I was also worried about hiding a very hot potato indeed. In the years following the consolidation of power by the Cuban revolutionary government, the primary aim of US intelligence in Latin America was to undermine that power and destroy the example set by the Cuban model. Naturally they were anxious to capture informers who had come out of the Cuban programme to export the Revolution across Latin America. Every so often some bureaucrat or other took the plunge and fell into their net, but they were usually tram salesmen looking for a way into exile or counter-intelligence agents persuaded to get into bed with the US. In me they had a first-hand source that was potentially an unimaginable diplomatic and military propaganda coup, a real complication for the Cubans, and worse still, it implicated other countries. But they did not know it, nor could they imagine it. I, on the other hand, did know: it was a time bomb I had to swallow even if it exploded inside me, or in the best of cases, would take so long to digest that it would ruin my life anyway. The alternative was to make them kill me. But I did not want to die. So I sacrificed my vanity, and passed myself off as a first-class imbecile, consistent and believable.

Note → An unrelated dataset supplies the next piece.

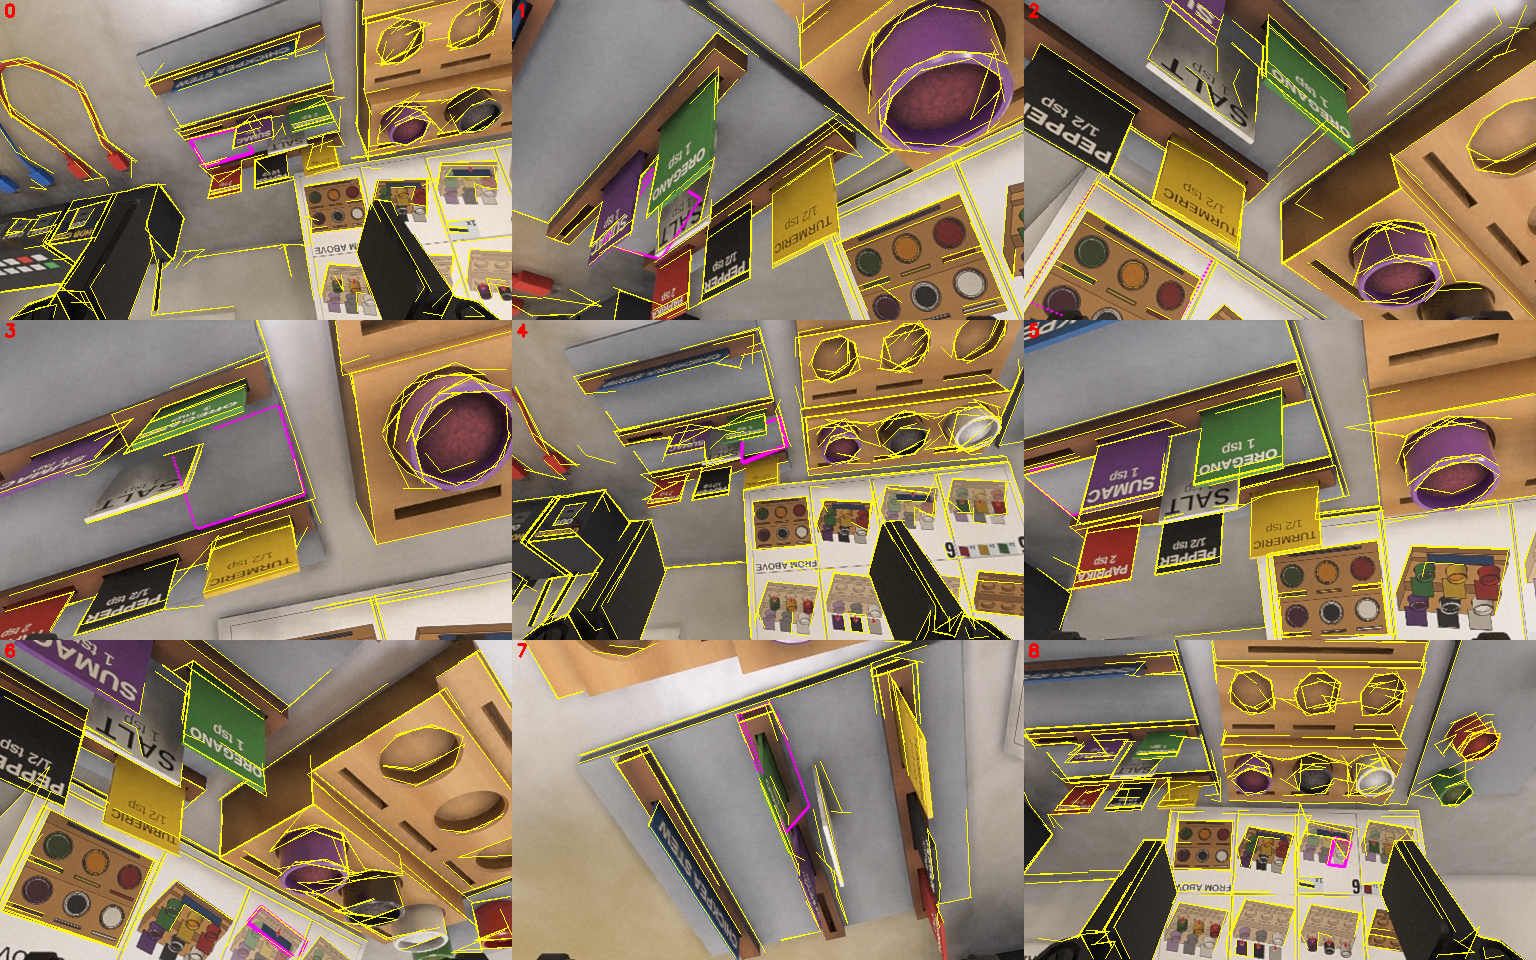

The boarded up shack became my cell. They furnished
it with an old wrought iron bed, probably from a rubbish dump. The iron and bronze supports were kicked into place, but nothing could sort out the sagging rusty wire mesh base, which did not even have a mattress. Before bed, I ate the plat du jour, which was what the troops got every day: a sort of soup of potatoes and maize flour, with bits of fat or crackling floating in it, served on a tin plate accompanied by a tin beaker, both dented, for my own personal use. I also got a piss pot, a narrow-necked milk bottle. When the night sentry arrived at seven o’clock, my right wrist was handcuffed – with difficulty – to the wire mesh base. I used Che’s jacket to cover the part of the mesh without holes and lay down, able to change position painfully. Twelve hours later, with the change of guard, I was given breakfast: my beaker full of maté, and a piece of bread. They also took off my handcuffs, so settling myself by the crack in the door I observed what was going on.